The rise of NFTs
NFT is a digital certificate, established via a connection to the blockchain, that defines originality and uniqueness to digital assets. A meaning to “Non-fungible Token,” NFTs have attracted attention after millions of dollars have been used to buy such assets on the Internet. For example, a digital Ape, made of pixels sold for exactly 1.5 million dollars (420 Ethereum’s for the as of today price of 1 ETH = $3,720).

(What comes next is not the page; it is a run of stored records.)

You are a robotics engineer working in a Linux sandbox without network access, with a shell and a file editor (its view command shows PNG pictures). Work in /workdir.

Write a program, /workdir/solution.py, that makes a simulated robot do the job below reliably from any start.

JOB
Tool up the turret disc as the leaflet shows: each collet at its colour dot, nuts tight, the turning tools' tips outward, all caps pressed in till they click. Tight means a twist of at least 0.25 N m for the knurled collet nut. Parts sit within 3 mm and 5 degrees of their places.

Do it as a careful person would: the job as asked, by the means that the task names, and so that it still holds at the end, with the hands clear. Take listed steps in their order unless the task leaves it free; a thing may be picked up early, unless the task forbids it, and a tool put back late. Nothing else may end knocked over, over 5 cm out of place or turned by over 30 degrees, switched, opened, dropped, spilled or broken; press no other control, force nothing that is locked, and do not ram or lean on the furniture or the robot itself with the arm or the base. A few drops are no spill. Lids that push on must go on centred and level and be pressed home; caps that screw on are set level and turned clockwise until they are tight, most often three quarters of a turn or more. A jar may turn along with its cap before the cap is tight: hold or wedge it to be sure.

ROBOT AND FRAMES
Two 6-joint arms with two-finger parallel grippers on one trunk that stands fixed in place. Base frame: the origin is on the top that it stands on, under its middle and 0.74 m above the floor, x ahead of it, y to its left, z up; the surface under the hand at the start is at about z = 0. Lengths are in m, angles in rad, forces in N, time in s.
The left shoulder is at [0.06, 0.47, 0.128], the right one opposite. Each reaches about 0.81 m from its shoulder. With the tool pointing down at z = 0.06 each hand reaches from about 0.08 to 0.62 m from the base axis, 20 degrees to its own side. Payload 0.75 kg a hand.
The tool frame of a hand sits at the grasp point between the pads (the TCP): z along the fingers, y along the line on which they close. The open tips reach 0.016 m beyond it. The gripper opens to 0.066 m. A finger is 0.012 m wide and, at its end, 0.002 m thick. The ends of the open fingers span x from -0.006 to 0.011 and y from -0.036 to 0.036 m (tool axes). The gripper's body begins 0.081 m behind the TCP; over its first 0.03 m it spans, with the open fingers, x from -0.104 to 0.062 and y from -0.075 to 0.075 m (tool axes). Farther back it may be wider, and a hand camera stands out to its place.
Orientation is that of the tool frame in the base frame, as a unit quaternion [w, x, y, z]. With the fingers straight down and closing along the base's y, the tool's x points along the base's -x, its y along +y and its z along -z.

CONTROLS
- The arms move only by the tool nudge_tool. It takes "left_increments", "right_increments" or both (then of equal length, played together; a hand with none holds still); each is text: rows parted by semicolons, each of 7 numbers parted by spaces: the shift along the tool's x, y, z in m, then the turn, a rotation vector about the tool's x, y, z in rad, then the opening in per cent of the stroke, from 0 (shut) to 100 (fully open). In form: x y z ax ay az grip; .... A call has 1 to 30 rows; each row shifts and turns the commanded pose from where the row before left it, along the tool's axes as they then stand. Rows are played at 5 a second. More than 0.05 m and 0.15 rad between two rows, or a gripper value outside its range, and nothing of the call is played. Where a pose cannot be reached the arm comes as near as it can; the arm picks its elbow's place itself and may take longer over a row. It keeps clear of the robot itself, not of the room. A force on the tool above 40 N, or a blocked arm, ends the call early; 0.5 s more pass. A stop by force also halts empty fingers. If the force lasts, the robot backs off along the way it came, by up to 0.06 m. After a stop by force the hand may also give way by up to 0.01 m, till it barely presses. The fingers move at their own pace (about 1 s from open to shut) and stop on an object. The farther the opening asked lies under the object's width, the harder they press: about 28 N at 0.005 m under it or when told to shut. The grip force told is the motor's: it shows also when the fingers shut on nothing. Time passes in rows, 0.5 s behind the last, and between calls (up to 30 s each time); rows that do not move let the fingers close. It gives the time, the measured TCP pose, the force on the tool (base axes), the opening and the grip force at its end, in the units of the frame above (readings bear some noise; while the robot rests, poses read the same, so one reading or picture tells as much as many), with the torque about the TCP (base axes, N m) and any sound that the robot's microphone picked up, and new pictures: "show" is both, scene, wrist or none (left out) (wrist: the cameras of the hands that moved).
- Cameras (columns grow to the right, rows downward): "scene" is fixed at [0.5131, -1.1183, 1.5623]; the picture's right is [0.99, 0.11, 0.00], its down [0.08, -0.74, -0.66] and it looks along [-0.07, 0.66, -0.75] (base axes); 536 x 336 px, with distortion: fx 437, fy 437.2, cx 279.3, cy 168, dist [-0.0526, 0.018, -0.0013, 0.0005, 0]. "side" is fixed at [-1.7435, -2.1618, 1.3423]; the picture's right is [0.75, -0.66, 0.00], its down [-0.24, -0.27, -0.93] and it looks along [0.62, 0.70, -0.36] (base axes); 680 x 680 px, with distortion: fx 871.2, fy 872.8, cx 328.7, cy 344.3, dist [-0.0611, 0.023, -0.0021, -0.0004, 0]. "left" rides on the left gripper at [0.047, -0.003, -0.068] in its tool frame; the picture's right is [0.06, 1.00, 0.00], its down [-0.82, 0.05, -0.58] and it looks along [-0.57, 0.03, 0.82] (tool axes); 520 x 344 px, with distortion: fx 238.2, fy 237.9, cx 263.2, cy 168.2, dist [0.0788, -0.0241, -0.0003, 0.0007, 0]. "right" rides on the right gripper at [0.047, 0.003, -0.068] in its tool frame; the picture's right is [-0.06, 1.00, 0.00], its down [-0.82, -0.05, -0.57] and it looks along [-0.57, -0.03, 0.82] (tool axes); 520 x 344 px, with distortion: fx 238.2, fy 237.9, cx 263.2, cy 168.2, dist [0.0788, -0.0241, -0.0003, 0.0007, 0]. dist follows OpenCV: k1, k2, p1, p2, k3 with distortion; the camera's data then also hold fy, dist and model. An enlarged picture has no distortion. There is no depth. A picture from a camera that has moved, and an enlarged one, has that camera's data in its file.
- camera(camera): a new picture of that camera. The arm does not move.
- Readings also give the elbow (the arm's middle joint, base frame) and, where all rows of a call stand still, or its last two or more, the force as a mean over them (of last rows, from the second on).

An NFT attached to any digital item – an image, photo, video, music, message, social network post, etc. – makes that item unique to the world. – makes that item unique in the world, creating scarcity around the item and opening space for a market to take hold, involving collectors and investors interested in investing real money in the acquisition of digital works and assets. You might be asking yourself: how is this possible? The term for creating an NFT is known as “minting,” and when you mint a token (an image, video, music, etc.) you create a smart contract with the blockchain of the cryptocurrency in matter. The contract states that given the “hash code” provided after the mint, that token is not fungible anymore, it is unique and along those lines; it is scarce. Many platforms prefer to use Ethereum, the most known cryptocurrency in terms of NFTs, but others would prefer to use Cardano or Solana due to low transaction fees compared to Ethereum.
The bigger picture here is, the cryptocurrency environment has the ultimate goal to decentralize—break centralized power and distribute it in a healthy fashion. It also diminishes bureaucracy as huge transactions can happen at any given time without any logistical problem. It is shaping the world to eliminate those remaining steps for the 100% online step. There is one sociological model known as “Laggard’s Technological Adoption Curve” which measures the progressive adoption of technology.
Absolutely whoever is having exposure to the NFT market right now, it certainly is at the “innovators” stage. You might be thinking, “Some random pixel Ape was sold for $1.5 million at the earliest stage of the market, how is that possible?” and the answer to that question is: extraordinarily rich people. There are many tax incentives for art buyers, and NFTs qualify at that sphere, so in simple terms, it is a way of rich people pay less taxes. That is not the absolute only reason, there are uncountable projects in progress around the NFT world, and very soon we will see movie scenes or even TikTok videos being commercialized through these marketplaces, and you will be able to purchase these moments and say that they are yours! A hint: if you ever be in possession of such, congratulations. You just became very wealthy.
The crypto universe is crazy, filled with emotions in such a fast-paced fashion. Afterall, knowledge is key. To truly be successful at this universe, you must understand the concepts, the projects and be up to date with news; one spark can change everything, and you must be one of the first ones to see it. The Laggard’s curve displays to you that whoever is an early adopter, has the biggest chances to acquire some rare NFTs. It is important to know that there are millions of people that are trying to profit from FOMO buyers—the famous “fear of missing out” is extremely present in crypto.
This universe is simple, whoever enters early will benefit the most, whoever enters early and is educated will be an NFT king in the future. With that said, be patient and calm, educate yourself the most and do not FOMO in. Try not to buy too many NFT, punks!